Анна оглядела себя в зеркале, одернула свитер. Поправляя ворот, она поймала в зеркале его взгляд. Отвернулась. «Я неприлично пристально смотрел на нее», – подумал он со злостью.

– Вы неплохо выглядите, – сказал Хенрик. Анна спросила с иронией:

– Вы хотели что-то предложить? Он равнодушно бросил:

– Я хотел задать вопрос: не чувствуете ли вы угрызений совести?

– Угрызений совести? Из-за чего?

– Из-за этого свитера. И вообще. Эта квартира, по которой мы рыщем…

Она вышла в соседнюю комнату, он пошел за ней.

– Вы создаете проблемы, – сказала она, рассматривая хрустальные рюмки в буфете.

– Я сказал что думал. Она резко обернулась:

– Почему я должна чувствовать угрызения совести? Может быть, потому, что они сделали меня нищей? Может быть, потому, что они замучили моего мужа, а потом, полуживому, залили рот гипсом и расстреляли? А может быть, потому, что я теперь уже ничем не брезгую, ничто меня не смущает и не поражает? Потому что я вас всех ненавижу?

Раздался звон стекла. Осколки рюмок рассыпались по полу.

– Пусть оно пропадет пропадом, их добро! – закричала она. – Я сейчас все это перебью!

Хенрик схватил ее за руку, Анна вырывалась, но он крепко сжал ей руки.

– Смулка, – сказал он. – Типичный Смулка. Вы правы, но зачем рюмки бить? На станции ждут бедные люди, которые должны получить эти квартиры.

– Отпустите.

«Не отпущу», – подумал Хенрик. Отпустил и прошептал:

– Простите.

Хенрик увидел в глазах Анны слезы. Она повернулась и пошла к окну. Распахнула его.

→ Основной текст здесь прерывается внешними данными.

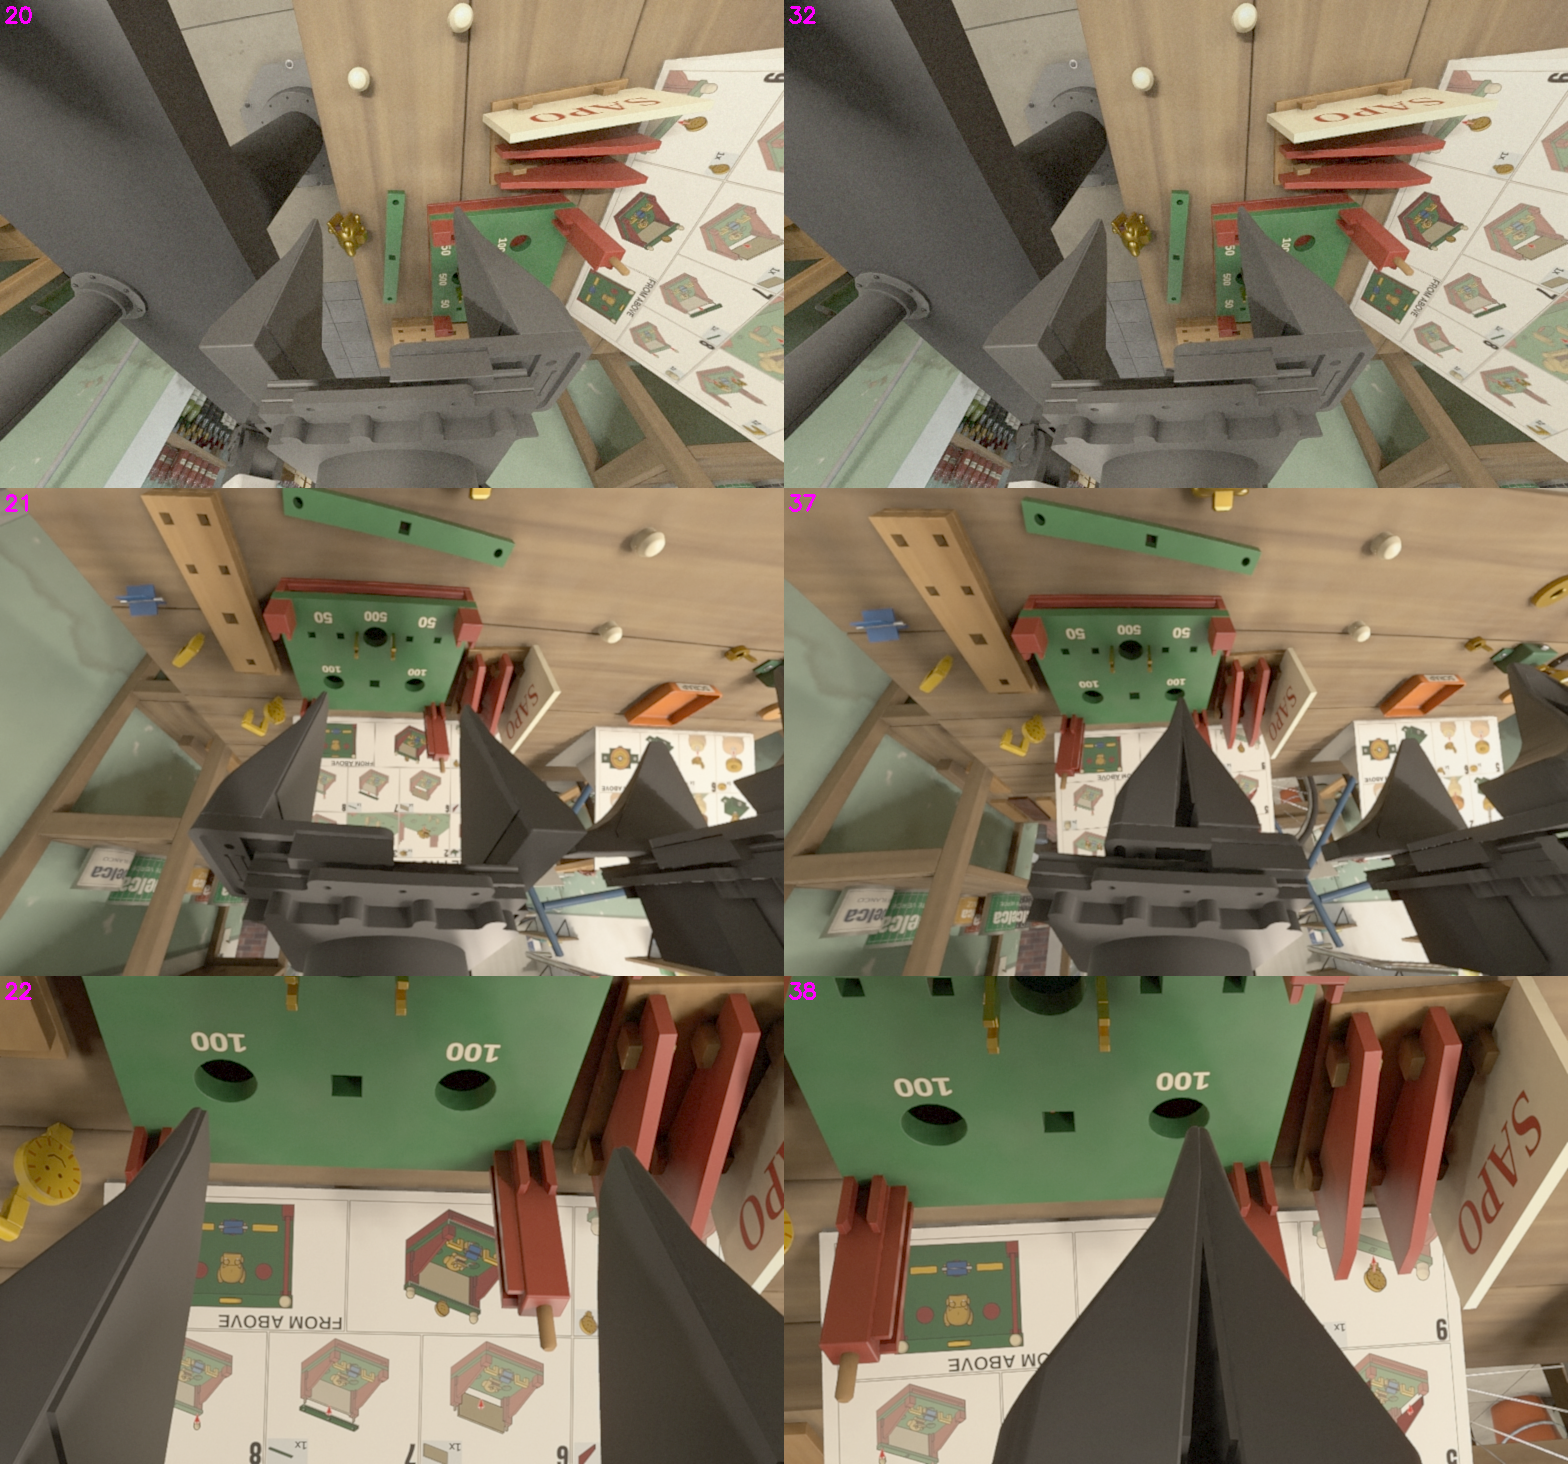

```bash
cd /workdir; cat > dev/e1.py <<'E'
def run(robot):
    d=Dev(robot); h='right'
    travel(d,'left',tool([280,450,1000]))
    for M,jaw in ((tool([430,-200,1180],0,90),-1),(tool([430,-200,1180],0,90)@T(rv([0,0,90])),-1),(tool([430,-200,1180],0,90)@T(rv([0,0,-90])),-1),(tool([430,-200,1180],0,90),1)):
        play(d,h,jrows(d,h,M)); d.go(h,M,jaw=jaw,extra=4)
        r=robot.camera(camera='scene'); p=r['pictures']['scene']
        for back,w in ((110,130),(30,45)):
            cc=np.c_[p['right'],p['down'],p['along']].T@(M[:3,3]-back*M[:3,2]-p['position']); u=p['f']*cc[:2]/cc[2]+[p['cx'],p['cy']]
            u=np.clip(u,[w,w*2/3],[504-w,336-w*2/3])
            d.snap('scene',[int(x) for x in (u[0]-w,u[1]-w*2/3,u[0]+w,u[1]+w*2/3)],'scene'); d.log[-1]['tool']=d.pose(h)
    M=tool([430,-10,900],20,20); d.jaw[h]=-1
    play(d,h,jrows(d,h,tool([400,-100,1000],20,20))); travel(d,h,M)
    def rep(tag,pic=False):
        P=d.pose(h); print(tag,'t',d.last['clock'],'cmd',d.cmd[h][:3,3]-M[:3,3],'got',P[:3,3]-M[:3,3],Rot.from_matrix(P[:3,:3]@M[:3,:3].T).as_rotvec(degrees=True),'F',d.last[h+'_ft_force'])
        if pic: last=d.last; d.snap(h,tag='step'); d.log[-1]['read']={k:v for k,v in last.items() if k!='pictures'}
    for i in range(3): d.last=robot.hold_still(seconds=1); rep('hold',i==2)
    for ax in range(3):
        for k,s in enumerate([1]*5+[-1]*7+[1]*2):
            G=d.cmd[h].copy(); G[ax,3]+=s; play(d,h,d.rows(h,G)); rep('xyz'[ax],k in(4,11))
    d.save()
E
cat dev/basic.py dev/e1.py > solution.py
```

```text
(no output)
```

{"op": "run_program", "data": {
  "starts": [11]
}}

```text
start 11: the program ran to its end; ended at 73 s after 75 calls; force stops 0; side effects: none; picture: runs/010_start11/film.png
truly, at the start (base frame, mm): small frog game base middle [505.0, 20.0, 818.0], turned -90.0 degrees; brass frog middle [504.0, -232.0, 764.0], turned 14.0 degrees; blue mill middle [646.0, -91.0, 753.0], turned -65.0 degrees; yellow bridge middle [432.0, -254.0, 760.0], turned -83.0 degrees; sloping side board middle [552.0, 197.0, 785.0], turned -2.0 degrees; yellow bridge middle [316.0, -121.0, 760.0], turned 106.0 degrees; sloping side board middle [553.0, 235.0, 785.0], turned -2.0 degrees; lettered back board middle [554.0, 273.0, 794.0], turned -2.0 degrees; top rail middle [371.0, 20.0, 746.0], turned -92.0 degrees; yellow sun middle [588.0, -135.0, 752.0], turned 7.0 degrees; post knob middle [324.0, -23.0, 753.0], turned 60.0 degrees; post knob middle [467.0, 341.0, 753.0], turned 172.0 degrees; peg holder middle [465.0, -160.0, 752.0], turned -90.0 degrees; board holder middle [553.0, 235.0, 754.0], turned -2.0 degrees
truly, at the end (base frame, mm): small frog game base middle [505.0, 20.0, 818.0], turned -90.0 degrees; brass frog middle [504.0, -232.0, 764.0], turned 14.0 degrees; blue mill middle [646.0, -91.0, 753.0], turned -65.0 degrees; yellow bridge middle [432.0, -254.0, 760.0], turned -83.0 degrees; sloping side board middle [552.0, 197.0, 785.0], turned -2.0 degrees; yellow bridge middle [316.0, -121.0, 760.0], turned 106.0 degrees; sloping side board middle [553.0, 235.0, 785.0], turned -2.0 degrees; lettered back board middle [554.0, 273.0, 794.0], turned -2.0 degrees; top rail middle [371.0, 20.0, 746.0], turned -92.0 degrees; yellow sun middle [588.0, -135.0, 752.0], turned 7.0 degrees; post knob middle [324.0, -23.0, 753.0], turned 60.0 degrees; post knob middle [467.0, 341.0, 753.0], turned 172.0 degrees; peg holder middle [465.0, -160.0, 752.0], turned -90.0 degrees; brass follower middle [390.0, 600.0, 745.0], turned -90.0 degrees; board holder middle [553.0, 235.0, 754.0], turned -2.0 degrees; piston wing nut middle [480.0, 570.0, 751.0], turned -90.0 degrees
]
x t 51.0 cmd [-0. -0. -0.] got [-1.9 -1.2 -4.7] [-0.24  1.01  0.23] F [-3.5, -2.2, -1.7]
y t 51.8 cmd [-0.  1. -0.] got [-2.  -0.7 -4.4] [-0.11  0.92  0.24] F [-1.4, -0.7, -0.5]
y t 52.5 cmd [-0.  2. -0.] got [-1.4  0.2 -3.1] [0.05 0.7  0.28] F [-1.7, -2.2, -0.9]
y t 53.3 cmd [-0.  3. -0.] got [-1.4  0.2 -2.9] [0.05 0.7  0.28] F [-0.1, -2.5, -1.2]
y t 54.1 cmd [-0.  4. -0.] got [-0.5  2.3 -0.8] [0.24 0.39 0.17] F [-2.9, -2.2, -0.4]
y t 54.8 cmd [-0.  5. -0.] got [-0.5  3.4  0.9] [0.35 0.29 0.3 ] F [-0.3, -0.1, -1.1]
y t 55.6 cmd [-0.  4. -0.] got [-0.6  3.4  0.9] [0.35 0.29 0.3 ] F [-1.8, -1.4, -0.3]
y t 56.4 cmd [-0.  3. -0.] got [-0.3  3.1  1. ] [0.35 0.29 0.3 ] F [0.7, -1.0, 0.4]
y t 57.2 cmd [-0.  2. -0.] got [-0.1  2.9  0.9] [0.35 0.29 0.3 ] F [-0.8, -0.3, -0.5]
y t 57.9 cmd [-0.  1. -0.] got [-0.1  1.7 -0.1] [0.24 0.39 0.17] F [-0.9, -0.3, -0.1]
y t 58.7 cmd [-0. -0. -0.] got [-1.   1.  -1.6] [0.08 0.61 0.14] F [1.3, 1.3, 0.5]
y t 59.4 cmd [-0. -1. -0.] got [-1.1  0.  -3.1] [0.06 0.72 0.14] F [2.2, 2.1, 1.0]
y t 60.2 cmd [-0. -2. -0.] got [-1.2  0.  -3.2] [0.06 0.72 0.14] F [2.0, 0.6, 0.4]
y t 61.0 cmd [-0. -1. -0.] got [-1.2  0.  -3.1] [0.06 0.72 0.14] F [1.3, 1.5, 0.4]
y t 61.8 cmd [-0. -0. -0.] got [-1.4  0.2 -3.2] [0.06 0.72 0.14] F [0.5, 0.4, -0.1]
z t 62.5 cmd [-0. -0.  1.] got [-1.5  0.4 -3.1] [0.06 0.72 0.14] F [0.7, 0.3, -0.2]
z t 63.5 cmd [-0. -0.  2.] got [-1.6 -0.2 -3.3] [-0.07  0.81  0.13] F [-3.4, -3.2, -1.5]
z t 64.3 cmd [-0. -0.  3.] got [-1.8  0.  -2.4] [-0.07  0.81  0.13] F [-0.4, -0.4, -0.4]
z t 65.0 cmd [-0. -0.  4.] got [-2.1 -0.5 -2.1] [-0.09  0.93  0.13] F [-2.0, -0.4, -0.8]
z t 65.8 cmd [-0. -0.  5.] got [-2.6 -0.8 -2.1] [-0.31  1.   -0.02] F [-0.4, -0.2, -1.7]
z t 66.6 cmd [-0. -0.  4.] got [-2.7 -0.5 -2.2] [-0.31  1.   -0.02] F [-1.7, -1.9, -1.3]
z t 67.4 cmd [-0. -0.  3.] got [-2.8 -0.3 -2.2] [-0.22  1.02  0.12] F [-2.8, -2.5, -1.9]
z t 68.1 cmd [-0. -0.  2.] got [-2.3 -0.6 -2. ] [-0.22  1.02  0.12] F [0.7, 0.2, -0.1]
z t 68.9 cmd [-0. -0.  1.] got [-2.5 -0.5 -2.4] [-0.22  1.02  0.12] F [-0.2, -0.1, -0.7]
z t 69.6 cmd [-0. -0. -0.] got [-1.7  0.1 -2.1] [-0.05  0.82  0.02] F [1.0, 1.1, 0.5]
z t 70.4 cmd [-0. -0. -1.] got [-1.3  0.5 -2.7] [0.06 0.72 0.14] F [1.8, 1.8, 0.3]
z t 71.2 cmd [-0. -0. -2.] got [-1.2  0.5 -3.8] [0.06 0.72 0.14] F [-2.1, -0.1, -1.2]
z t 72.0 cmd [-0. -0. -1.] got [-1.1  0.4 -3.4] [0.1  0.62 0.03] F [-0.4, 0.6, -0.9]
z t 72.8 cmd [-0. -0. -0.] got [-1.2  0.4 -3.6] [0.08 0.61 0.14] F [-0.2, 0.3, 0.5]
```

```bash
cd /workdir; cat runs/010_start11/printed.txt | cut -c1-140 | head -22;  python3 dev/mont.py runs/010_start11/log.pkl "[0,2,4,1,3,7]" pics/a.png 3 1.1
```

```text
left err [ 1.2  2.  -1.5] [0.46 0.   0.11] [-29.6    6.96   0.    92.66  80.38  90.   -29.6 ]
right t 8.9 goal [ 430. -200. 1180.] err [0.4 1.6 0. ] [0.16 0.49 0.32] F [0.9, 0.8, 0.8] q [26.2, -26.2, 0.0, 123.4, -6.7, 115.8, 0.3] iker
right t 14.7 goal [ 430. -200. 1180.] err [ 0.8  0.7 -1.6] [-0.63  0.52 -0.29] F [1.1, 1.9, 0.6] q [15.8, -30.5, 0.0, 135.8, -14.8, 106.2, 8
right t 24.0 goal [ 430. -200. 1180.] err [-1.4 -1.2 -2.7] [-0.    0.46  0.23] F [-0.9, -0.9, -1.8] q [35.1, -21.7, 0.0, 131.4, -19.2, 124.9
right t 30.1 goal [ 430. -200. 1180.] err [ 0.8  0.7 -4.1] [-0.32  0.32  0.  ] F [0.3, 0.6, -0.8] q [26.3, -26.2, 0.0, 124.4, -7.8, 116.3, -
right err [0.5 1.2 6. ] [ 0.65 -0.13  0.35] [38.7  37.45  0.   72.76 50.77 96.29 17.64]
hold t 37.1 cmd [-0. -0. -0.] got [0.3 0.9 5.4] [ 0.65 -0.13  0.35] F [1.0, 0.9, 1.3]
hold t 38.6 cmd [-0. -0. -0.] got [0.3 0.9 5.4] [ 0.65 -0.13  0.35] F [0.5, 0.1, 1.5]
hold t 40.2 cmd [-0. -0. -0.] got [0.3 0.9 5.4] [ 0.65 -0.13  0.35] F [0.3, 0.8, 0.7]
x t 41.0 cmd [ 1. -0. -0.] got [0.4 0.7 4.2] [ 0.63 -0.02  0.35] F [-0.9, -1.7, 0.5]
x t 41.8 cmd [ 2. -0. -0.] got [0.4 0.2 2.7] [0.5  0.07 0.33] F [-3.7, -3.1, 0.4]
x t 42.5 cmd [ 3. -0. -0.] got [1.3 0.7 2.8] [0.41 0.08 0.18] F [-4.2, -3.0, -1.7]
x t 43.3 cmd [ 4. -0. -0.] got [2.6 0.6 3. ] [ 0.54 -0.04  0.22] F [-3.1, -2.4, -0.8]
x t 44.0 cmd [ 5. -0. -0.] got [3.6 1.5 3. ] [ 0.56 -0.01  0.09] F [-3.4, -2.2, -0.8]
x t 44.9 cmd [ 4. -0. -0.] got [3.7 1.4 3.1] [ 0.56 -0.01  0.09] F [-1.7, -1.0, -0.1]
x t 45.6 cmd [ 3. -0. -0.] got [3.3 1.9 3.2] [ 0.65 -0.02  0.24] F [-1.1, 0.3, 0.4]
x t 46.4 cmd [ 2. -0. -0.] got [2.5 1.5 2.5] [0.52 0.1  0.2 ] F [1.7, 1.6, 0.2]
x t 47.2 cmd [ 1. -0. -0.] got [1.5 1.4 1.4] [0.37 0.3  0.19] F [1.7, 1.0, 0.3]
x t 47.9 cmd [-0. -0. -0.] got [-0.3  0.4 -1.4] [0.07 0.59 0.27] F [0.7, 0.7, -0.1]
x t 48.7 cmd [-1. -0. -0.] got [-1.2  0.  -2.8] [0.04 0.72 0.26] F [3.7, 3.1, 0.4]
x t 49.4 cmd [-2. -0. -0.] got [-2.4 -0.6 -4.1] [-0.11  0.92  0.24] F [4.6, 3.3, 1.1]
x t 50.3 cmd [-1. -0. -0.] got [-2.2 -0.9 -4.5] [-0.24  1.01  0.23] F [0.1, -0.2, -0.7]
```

– Это смешно, – сказала Анна, не поворачиваясь.

– Что?

– Всё. И то, что я разбила рюмки. И то, что вы меня схватили. И то, что через минуту я была вам благодарна.

– Тогда, пожалуйста, бейте еще.

– И эти угрызения совести. У нас – по отношению к ним. Смешно.

– Речь идет не о них, – сказал Хенрик. Анна повернулась к нему.

– Это интересно, – пробормотала она.

– Да, речь идет не о них, – повторил он. – Речь идет о нас. О нас самих.

Анна не понимала. «Ее от меня уже тошнит». Она смотрела в окно. По двору Чесек катил нагруженную детскую коляску.

– Речь идет о тех, кто берет, – пробовал он объяснить свою мысль, чтобы не показаться смешным. – Угрызения совести, мораль– все это смешно. Как изгнание из рая.

– Я никогда в нем не была, – ответила она язвительно. – В лагере вы тоже были таким чистым?

Хенрик молчал.

– Мы уже не в лагере, – сказал он наконец.

– Послушайте, вы дьявольски умны, но штаны, чтобы закрыть свои ягодицы, вы все же ищете.

Хенрик покрылся испариной. Потрогал рукой брюки, нет, не порваны, бабский злой язык.

– Конечно, ищу, чтобы не огорчать дам, – сказал он, кланяясь. – И советую вам взять свитер.